Some of you might remember that I posted awhile ago about my mom's ex-husband who was physically abusive towards her during my childhood and how it has been causing me a lot of pain recently (nightmares, stress, etc).
I have started seeing a therapist regarding these issues. I thought I had worked through them when I was younger (around 15 or so), but they are still having an affect on my life. My therapist has told me that scientists have recently found that the brain does not fully mature until age 26, so any "work" I did was not done with an adult brain, so that is probably why I am still struggling with it.
In my session yesterday (my third with her), I asked her how I was supposed to heal through therapy. Is just talking about it supposed to make me less sensitive about it? How is therapy going to help?
She said that by understanding the person who caused me this pain (what he may have went through as a child/his life circumstances that made him an abusive asshole), that I should be able come to a place of forgiveness. I have to forgive him in order to not be affected by it. I have never considered this before. He is the one person I can truly say that I hate. I don't know if I want to forgive him or if I even can. My therapist says that by hating him, I am using a lot of energy; I agree with this.
My therapist has also been asking a lot of questions about my mother's and father's actions during this time. "Why did your mother choose to stay with him? There must have been some sort of connection between them for her to stay. Have you asked your father why he didn't pay child support? Your mother may have had more options in choosing a husband if he had supported his 3 children." My thought on this matter is that I do not have issues with my parents. I have let go of the anger I felt toward either of them and moved on. I have a relationship with both of them that I am comfortable with, so I don't understand why she wants me to go there and have me ask my mother/father these uncomfortable questions.
So, I am wondering who here has been in a situation where they have forgiven someone who has caused a lot of pain to them? Or were you able to work through that pain in another way?
I spoke with H about it last night, and he agrees with me that maybe her way of going about it isn't the best for me. I am wondering if I should get another therapist or try it her way?
CN: My therapist thinks I have to forgive the man who beat my mother and made my and my brother's childhood a living hell. Should I try it her way (forgive) or find another therapist to help me work through this?
“Life is not orderly. No matter how we try to make it so, right in the middle of it lose a leg, fall in love, drop a jar of applesauce.” - Natalie Goldberg
When you forgive someone like that... it's for YOU, not for them. Just keep that in mind while you're going through the process. You need to forgive him for you... not to make his actions acceptable.
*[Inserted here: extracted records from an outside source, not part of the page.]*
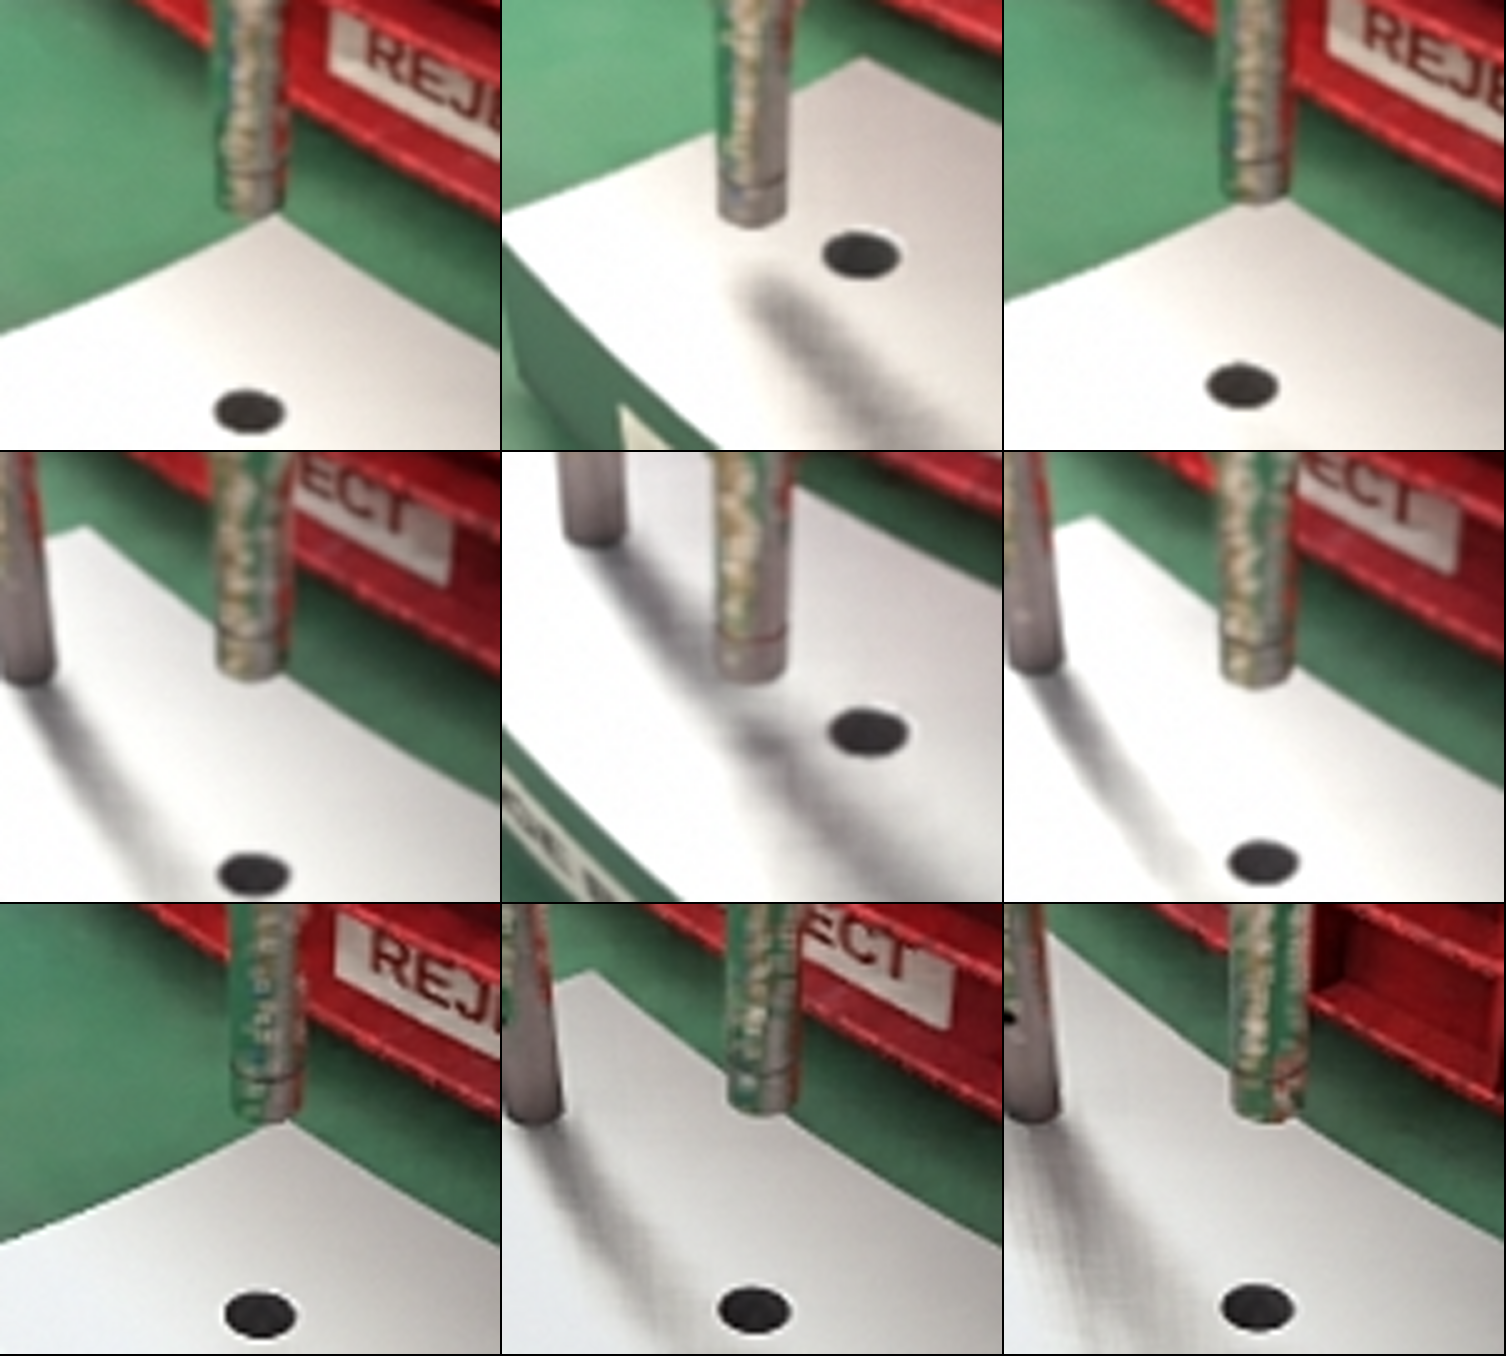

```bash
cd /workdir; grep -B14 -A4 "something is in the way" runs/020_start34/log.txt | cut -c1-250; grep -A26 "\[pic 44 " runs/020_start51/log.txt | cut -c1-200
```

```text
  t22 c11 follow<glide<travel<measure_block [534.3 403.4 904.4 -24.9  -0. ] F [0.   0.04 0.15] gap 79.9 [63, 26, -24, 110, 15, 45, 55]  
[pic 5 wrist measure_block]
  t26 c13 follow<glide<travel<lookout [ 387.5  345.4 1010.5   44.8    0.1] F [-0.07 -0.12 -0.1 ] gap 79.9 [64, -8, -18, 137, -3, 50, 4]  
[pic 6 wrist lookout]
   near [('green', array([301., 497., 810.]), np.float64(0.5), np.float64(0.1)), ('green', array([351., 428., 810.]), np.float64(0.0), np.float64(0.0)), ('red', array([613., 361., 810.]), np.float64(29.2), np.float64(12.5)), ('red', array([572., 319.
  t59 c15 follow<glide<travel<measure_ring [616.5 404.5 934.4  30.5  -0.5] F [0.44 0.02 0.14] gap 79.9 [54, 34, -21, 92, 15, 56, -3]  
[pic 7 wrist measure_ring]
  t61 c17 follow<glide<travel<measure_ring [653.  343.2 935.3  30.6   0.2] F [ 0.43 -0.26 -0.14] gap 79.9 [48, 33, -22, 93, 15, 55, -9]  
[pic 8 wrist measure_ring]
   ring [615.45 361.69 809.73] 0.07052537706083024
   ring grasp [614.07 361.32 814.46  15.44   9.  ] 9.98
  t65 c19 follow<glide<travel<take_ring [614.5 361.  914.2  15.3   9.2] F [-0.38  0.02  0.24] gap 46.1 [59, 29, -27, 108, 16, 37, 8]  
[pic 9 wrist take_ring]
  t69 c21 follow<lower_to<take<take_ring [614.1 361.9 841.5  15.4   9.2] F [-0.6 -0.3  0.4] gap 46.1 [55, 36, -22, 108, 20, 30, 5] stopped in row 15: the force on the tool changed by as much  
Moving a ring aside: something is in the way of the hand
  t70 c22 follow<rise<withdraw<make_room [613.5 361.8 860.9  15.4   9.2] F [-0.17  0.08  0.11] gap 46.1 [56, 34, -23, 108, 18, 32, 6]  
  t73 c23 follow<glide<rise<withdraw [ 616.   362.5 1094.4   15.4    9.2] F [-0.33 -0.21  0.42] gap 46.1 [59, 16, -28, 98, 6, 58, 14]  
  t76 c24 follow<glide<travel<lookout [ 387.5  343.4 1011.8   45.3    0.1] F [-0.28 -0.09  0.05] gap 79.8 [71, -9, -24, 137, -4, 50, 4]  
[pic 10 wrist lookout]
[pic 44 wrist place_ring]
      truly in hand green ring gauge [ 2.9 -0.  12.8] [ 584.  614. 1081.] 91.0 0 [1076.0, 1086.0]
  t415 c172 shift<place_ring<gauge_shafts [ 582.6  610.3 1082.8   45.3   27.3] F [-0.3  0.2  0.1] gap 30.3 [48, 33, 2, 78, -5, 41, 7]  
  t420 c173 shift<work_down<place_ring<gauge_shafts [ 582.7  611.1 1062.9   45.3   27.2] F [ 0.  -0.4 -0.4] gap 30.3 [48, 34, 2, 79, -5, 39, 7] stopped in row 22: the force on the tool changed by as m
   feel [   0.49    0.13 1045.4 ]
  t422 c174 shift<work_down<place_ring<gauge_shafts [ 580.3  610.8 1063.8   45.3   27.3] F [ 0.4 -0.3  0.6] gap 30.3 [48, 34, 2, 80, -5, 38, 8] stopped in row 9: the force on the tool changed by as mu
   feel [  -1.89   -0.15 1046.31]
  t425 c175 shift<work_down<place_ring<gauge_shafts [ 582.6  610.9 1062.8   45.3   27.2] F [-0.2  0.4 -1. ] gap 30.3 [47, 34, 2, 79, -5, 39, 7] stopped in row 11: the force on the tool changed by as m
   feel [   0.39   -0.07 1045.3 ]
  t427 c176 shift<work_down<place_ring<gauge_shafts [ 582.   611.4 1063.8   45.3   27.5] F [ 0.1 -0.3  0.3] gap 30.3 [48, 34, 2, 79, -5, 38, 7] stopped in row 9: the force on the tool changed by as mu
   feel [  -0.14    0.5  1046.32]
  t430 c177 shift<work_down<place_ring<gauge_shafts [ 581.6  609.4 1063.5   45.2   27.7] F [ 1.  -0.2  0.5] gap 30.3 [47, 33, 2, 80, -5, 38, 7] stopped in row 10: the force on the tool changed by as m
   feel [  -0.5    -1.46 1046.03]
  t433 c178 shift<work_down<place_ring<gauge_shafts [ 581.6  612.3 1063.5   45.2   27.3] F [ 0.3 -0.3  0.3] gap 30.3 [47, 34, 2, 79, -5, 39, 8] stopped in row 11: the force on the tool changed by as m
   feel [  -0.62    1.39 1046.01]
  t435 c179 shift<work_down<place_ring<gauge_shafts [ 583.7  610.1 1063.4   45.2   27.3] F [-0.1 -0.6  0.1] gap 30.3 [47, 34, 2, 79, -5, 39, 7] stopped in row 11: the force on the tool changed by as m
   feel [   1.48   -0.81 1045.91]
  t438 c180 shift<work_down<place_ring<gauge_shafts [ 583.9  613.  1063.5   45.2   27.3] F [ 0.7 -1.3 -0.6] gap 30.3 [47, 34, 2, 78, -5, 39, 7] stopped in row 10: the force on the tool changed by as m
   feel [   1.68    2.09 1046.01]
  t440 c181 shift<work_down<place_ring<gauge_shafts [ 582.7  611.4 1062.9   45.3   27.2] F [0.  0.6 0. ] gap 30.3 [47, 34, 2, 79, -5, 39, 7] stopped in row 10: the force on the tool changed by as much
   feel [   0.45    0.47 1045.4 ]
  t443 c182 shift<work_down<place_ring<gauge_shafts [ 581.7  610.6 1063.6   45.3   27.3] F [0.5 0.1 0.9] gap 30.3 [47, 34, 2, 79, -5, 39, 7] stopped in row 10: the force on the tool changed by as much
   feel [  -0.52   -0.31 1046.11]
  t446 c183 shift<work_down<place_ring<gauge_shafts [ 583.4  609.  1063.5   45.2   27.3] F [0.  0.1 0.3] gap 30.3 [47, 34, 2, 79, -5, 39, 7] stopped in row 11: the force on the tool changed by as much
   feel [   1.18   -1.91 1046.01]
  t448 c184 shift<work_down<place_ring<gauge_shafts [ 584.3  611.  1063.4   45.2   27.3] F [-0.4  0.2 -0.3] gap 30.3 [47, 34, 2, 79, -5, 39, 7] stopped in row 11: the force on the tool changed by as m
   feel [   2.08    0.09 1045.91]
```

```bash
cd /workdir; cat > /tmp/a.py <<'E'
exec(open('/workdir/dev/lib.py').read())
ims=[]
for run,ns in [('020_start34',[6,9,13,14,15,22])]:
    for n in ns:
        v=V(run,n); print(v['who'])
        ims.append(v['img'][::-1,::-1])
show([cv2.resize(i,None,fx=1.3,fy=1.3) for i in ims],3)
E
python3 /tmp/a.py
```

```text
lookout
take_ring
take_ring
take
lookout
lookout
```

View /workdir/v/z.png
Post by wrathofkuus on Sept 26, 2012 12:46:43 GMT -5
I think forgiveness is highly overrated. You're never going to understand him or be at peace with what he did. What you need to work through isn't anything in or about him, but the effect it had on you.
I'm not going to say dump your therapist, because I'm no expert, but I'm not at all impressed by the little about her that you've said here.
I semi agree. I dated somebody who was a horrible person. So mean to me and verbally abusive and sonetimes semi physically abusive (i say semi because he never really punched me or gave me a black eye but it could get a little rough). Anyways We've been broken up for 5 years and it wasn't till about 3 years ago, when i finally forgave him, that is when i really let go. It was an amazing thing. He doesn't know I forgave him and of course I will never forget anything but it really let me move on.
When you forgive someone like that... it's for YOU, not for them. Just keep that in mind while you're going through the process. You need to forgive him for you... not to make his actions acceptable.
Good luck!
I'm kind of here with this. I think, to me, forgiveness is my way of not letting someone rent space in my head any more. It doesn't excuse what they did, it doesn't make it "OK," but its my way of saying, "This issue is not worth the harm it is causing me, my life, and my relationships to keep dwelling on, so I'm going to move on from it." I don't know if that helps.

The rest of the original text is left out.